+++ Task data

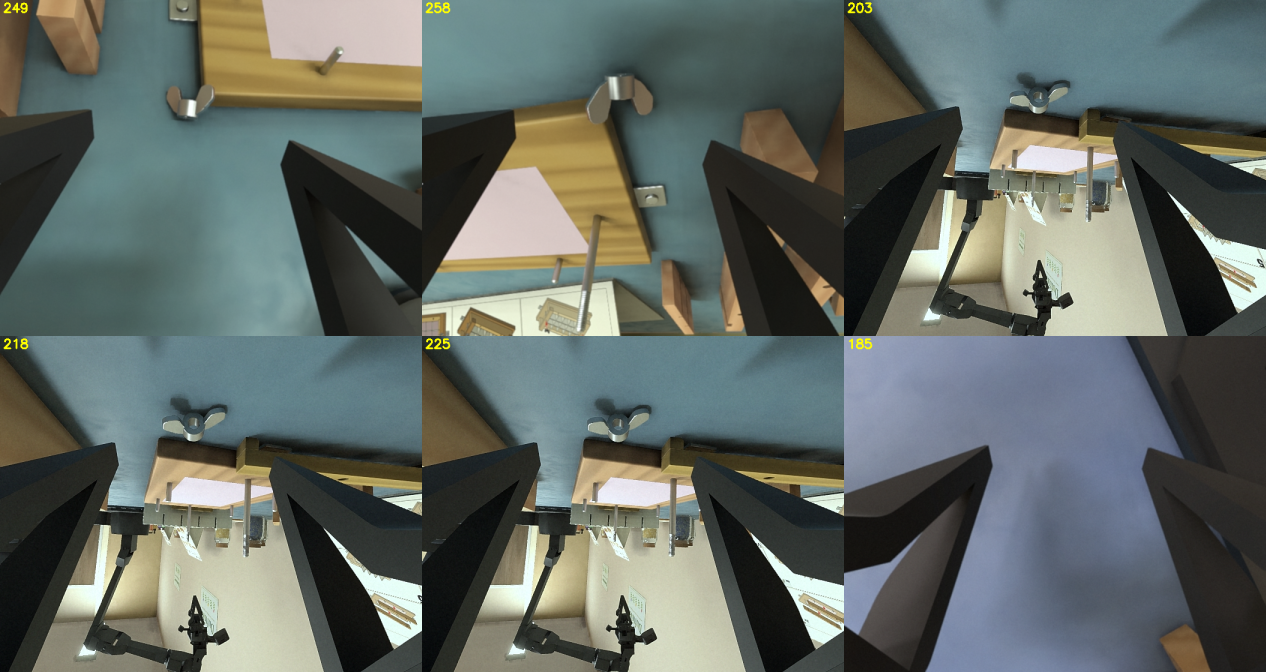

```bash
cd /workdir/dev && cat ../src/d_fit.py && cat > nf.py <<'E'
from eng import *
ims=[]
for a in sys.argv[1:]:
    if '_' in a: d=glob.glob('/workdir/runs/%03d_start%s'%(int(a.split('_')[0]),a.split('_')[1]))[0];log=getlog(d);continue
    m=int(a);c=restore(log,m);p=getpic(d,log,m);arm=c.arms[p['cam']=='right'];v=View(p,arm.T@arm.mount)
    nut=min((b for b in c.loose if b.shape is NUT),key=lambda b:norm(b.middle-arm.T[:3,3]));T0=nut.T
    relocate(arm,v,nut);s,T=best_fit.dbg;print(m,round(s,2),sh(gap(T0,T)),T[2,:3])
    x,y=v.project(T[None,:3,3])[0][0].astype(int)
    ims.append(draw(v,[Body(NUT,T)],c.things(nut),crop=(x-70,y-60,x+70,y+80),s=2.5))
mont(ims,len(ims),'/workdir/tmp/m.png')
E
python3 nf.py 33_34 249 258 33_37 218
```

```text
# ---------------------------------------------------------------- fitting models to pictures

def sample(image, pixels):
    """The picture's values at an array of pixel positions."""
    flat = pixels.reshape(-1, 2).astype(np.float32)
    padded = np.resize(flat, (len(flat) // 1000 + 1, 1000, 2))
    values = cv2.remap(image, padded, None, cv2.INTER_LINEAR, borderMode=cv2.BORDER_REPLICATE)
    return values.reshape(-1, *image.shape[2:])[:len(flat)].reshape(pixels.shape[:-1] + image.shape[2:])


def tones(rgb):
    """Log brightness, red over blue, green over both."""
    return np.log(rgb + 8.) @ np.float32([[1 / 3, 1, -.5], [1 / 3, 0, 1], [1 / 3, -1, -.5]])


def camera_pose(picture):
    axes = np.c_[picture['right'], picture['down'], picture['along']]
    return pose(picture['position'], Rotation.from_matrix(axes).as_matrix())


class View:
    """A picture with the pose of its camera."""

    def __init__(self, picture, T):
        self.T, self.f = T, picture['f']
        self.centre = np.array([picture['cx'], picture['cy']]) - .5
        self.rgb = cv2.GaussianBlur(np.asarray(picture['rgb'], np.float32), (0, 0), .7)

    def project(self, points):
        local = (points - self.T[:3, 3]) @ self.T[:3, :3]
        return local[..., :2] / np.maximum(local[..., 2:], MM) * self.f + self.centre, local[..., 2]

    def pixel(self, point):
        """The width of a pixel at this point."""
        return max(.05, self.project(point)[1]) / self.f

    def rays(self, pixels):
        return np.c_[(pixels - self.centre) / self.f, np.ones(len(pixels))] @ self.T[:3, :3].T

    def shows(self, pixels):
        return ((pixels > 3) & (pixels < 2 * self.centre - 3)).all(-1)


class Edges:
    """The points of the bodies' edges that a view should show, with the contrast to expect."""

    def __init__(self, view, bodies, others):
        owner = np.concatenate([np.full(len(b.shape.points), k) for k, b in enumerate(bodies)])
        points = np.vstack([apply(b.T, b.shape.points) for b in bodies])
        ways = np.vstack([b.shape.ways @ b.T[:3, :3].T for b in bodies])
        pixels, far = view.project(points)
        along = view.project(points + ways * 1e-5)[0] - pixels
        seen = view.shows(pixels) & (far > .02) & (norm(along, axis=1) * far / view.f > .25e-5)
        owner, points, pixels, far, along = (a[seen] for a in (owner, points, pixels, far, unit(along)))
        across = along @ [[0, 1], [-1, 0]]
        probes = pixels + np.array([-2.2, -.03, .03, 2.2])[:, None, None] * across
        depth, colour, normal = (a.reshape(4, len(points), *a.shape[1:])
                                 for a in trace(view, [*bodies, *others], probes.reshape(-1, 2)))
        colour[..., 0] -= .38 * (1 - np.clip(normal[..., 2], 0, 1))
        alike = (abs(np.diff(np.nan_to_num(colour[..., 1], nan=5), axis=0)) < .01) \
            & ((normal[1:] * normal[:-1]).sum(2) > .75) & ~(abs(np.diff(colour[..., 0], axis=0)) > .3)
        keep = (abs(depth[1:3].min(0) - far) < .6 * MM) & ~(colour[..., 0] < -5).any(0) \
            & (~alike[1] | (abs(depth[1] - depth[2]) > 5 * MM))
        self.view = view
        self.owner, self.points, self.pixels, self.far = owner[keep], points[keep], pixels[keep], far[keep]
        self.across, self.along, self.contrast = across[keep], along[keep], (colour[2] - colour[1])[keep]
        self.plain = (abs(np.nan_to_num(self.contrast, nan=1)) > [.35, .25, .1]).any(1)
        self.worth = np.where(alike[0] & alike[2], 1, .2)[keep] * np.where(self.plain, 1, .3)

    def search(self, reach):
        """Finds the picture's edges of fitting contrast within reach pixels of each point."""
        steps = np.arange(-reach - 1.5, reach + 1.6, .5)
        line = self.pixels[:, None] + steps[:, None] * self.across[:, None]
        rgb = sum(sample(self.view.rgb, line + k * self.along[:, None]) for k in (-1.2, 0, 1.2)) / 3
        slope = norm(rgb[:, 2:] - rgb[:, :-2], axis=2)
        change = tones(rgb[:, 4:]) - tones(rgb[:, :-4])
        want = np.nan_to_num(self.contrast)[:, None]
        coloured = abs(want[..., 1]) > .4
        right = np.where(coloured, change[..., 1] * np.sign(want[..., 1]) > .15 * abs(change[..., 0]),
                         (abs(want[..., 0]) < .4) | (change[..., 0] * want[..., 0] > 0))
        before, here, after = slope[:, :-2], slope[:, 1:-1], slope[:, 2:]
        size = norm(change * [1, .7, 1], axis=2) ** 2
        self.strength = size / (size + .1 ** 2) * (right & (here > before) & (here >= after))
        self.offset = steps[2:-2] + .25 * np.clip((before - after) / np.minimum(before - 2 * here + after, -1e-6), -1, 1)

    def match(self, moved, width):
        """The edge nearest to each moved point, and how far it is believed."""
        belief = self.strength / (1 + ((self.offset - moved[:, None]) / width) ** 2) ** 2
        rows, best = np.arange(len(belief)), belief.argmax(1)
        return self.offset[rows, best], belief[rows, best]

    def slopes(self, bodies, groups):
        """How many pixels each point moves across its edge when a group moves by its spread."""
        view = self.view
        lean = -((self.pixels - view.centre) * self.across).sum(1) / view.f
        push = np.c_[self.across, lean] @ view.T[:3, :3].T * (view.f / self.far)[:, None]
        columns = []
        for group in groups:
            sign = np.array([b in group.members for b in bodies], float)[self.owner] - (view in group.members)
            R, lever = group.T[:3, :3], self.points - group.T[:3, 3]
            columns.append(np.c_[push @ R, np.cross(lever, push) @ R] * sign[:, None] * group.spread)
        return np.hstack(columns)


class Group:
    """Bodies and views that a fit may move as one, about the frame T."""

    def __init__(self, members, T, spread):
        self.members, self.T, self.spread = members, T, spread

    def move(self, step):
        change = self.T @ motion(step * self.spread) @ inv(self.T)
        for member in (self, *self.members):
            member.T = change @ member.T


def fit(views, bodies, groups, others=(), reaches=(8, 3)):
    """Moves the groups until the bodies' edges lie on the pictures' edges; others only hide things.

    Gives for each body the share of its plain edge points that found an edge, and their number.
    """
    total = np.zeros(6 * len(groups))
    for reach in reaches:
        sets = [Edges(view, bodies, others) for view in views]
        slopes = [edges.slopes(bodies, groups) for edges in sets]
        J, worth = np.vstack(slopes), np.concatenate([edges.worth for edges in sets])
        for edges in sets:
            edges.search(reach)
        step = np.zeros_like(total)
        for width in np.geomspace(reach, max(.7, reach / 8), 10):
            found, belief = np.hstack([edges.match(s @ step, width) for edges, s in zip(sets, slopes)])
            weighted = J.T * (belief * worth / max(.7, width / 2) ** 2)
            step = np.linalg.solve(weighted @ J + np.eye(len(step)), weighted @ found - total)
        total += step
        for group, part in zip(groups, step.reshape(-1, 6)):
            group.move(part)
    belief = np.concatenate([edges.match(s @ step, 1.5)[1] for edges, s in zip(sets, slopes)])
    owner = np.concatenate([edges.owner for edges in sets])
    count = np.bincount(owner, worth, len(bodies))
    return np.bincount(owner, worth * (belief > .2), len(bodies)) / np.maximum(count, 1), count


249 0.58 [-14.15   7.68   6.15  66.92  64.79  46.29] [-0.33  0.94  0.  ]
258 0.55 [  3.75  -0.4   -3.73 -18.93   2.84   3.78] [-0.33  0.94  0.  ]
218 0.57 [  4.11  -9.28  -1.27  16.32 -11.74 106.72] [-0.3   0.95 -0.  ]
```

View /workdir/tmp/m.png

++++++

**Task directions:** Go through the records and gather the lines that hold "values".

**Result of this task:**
    """The picture's values at an array of pixel positions."""
    values = cv2.remap(image, padded, None, cv2.INTER_LINEAR, borderMode=cv2.BORDER_REPLICATE)
    return values.reshape(-1, *image.shape[2:])[:len(flat)].reshape(pixels.shape[:-1] + image.shape[2:])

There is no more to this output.